Olanda. Prima diga al populismo, l'Europa respira. Ma l'integrazione è tutta da fare
Un mulino a vento adibito a seggio elettorale a Oisterwijk, nell'Olanda centromeridionale. L'affluenza al voto è stata del 78% (Ansa)
Passata la notte della grande paura, per Mark Rutte, vincitore nello scontro elettorale con il leader islamofobo Geert WIlders, inizia ora una partita non meno complicata. Perché se il populismo per ora è stato fermato, se la diga olandese ha tenuto facendo tirare un sospiro di sollievo alle cancellerie di tutta Europa, la questione non si può dire esaurita con il voto di ieri. Se le risposte di Wilders sono state giudicate dalla maggior parte degli elettori sbagliate, le domande e le inquietudini di un Paese che per mesi nei sondaggi sembrava voler premiare il Partito per la libertà di Wilders restano tutte sul tavolo, presenze ingombranti in un’Olanda che fino a qualche anno fa si era illuso di aver trovato tutte le soluzioni al tema dell’integrazione e del multiculturalismo.
Non è un caso se il premier liberale-conservatore è riemerso nelle ultime settimane proprio grazie ad una linea più dura anche e soprattutto su questo punto. Rutte ha vinto pur avendo perso otto seggi e vedendo di fatto sconfessata la sua azione di governo, stante anche il crollo degli alleati laburisti, quelli che più hanno pagato questi anni all’insegna dell’austerity e dei tagli allo stato sociale. La polarizzazione si è fatta più netta: da una parte lo scontro tutto a destra per il primato tra Rutte e Wilders, dall’altra l’avanzata di partiti progressisti come il D66 e dei Verdi di sinistra di GroenLinks del giovane Jesse Klaver, considerato da molti una speranza per il futuro.

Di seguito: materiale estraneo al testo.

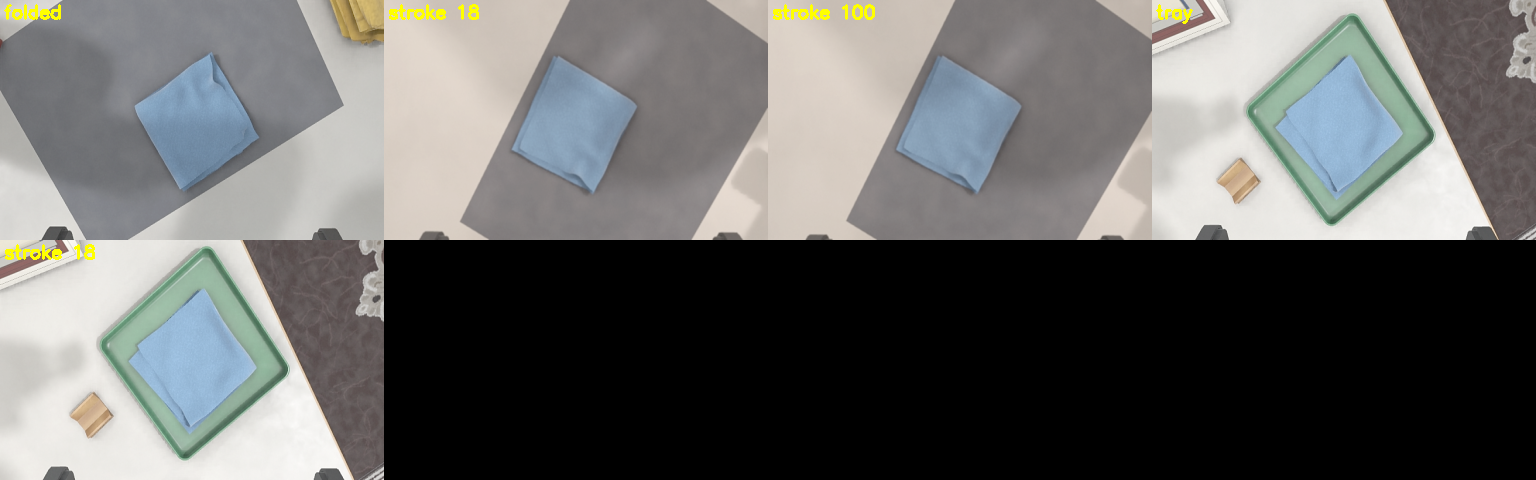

Probabile che il governo sarà formato da un’alleanza di almeno quattro partiti: il premier uscente potrebbe dover contare su cristiano-democratici e D66, ma per arrivare a una maggioranza (76 seggi sui 150 della Camera bassa) gli toccherà trovare un ulteriore alleato. E sarà giocoforza un’alleanza precaria. Su molti temi il D66 ha una visione completamente diversa rispetto a quella dei liberali-conservatori di Rutte, per non parlare di un’eventuale aggregazione coi Verdi. Certo la quadra si troverà, perché l’Olanda è da sempre Paese abituato alle coalizioni, anche a causa di un sistema proporzionale puro che privilegia soluzioni di questo tipo. Quanto però queste soluzioni saranno in grado di dare risposte agli interrogativi lanciati sul tavolo da Wilders è tutto ancora da vedere.